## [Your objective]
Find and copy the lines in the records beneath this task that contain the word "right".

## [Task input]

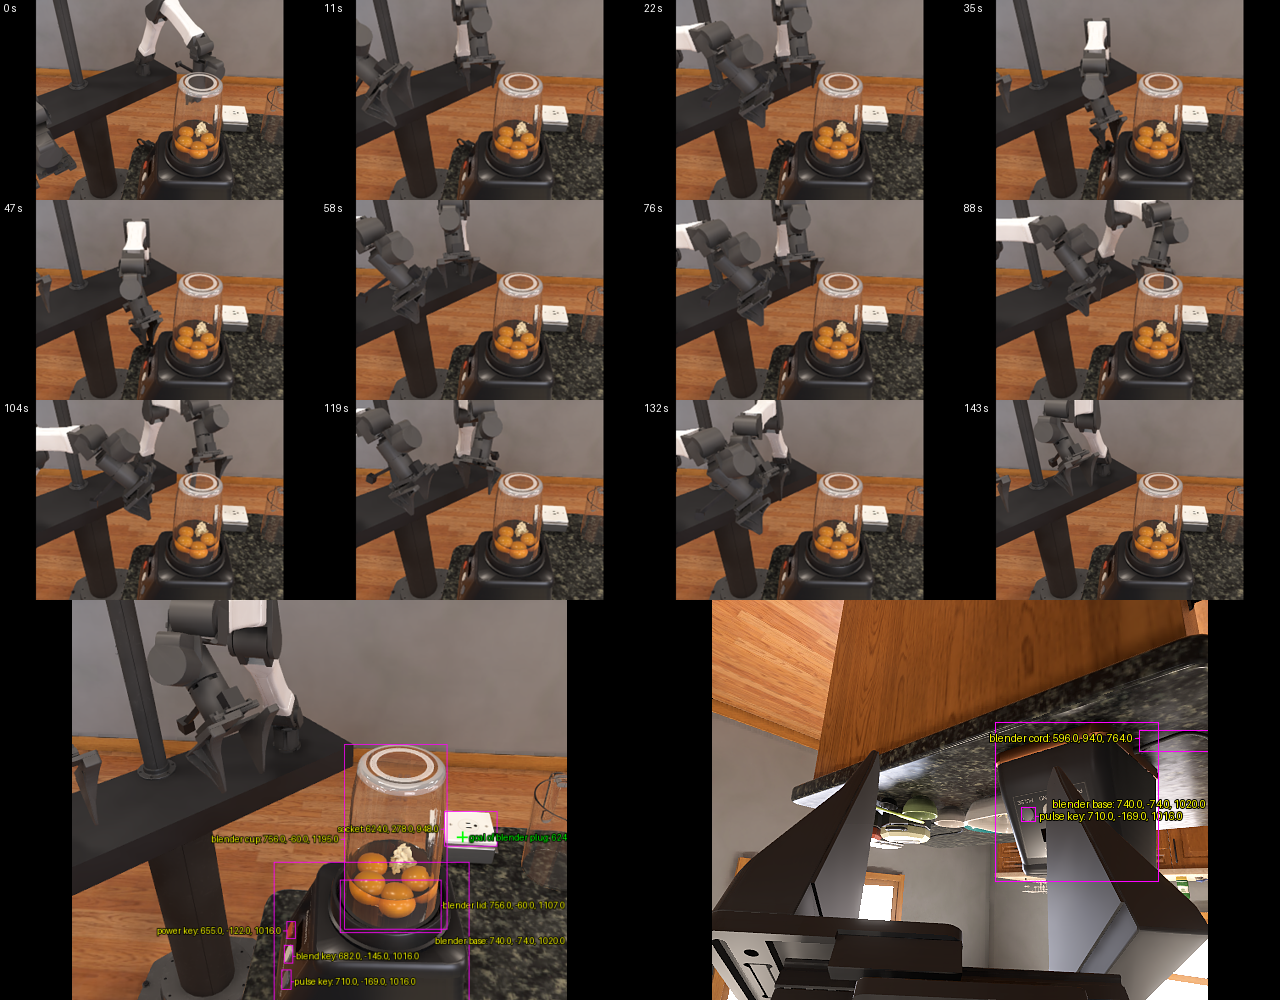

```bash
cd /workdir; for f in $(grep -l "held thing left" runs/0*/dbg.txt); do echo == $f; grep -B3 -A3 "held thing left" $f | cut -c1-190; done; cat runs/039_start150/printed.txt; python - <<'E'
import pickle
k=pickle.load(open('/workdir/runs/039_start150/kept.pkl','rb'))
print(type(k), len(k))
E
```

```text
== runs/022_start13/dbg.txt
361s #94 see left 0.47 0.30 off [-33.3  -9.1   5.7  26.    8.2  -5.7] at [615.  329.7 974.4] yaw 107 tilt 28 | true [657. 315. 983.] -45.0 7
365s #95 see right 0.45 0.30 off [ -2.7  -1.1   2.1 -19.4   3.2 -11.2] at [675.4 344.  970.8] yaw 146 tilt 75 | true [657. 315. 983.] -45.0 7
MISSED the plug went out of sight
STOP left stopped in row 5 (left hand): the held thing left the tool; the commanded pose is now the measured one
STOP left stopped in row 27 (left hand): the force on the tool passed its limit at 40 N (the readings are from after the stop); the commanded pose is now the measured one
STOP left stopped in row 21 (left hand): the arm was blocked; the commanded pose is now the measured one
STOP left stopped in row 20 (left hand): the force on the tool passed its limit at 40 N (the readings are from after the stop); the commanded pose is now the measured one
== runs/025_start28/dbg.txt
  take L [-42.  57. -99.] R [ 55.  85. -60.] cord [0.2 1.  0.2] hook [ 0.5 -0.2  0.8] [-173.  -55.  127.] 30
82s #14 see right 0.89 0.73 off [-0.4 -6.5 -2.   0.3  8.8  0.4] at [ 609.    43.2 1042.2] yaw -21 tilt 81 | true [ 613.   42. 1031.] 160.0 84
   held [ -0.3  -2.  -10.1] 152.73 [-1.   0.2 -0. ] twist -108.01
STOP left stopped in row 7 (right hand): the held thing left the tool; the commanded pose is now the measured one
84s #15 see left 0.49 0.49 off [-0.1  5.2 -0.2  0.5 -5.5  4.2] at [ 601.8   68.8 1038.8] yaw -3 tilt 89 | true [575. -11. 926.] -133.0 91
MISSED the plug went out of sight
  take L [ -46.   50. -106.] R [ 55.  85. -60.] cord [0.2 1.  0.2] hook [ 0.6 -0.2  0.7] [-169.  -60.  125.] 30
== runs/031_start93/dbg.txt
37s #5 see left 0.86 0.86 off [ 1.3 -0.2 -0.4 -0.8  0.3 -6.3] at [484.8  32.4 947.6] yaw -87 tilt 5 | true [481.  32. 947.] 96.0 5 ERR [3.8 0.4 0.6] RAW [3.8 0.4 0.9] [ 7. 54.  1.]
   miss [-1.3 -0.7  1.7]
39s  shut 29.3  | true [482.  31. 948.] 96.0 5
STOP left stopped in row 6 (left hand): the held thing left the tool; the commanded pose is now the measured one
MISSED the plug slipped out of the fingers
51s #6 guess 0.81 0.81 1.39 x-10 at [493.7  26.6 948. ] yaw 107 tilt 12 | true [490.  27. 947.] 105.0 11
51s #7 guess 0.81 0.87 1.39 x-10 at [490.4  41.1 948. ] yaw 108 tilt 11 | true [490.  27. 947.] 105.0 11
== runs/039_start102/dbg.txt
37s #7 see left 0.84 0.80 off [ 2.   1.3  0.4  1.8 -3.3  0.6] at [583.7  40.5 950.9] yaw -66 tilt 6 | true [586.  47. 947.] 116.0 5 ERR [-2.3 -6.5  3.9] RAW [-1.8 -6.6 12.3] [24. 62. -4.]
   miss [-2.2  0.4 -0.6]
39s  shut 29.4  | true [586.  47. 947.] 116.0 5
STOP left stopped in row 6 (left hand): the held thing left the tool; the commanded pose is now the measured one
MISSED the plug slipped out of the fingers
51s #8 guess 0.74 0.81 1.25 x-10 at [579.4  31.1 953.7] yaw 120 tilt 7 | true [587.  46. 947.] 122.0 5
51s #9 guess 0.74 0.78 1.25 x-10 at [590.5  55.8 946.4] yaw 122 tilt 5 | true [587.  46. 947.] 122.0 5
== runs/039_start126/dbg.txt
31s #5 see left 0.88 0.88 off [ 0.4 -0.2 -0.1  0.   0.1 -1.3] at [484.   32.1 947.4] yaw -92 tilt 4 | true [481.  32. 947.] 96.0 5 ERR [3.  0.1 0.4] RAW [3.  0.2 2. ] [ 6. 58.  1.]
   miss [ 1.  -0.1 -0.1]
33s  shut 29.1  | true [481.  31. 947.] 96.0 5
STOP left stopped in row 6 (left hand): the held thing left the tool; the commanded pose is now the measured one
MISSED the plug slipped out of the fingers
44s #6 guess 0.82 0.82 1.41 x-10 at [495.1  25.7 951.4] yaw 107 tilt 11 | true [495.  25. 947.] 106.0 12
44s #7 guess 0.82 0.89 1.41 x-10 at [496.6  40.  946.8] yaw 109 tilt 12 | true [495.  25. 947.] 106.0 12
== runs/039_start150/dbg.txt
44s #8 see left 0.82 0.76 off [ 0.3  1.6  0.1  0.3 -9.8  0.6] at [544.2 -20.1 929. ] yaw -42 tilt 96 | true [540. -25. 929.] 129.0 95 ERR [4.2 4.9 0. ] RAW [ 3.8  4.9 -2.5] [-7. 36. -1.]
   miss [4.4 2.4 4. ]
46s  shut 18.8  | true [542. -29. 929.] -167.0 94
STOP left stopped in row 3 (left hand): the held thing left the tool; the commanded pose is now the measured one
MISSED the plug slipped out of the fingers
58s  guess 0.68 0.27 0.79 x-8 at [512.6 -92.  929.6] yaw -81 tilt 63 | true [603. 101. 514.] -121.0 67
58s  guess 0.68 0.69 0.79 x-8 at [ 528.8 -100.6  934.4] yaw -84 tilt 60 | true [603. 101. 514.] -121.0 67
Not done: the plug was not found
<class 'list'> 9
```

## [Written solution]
365s #95 see right 0.45 0.30 off [ -2.7  -1.1   2.1 -19.4   3.2 -11.2] at [675.4 344.  970.8] yaw 146 tilt 75 | true [657. 315. 983.] -45.0 7
82s #14 see right 0.89 0.73 off [-0.4 -6.5 -2.   0.3  8.8  0.4] at [ 609.    43.2 1042.2] yaw -21 tilt 81 | true [ 613.   42. 1031.] 160.0 84
STOP left stopped in row 7 (right hand): the held thing left the tool; the commanded pose is now the measured one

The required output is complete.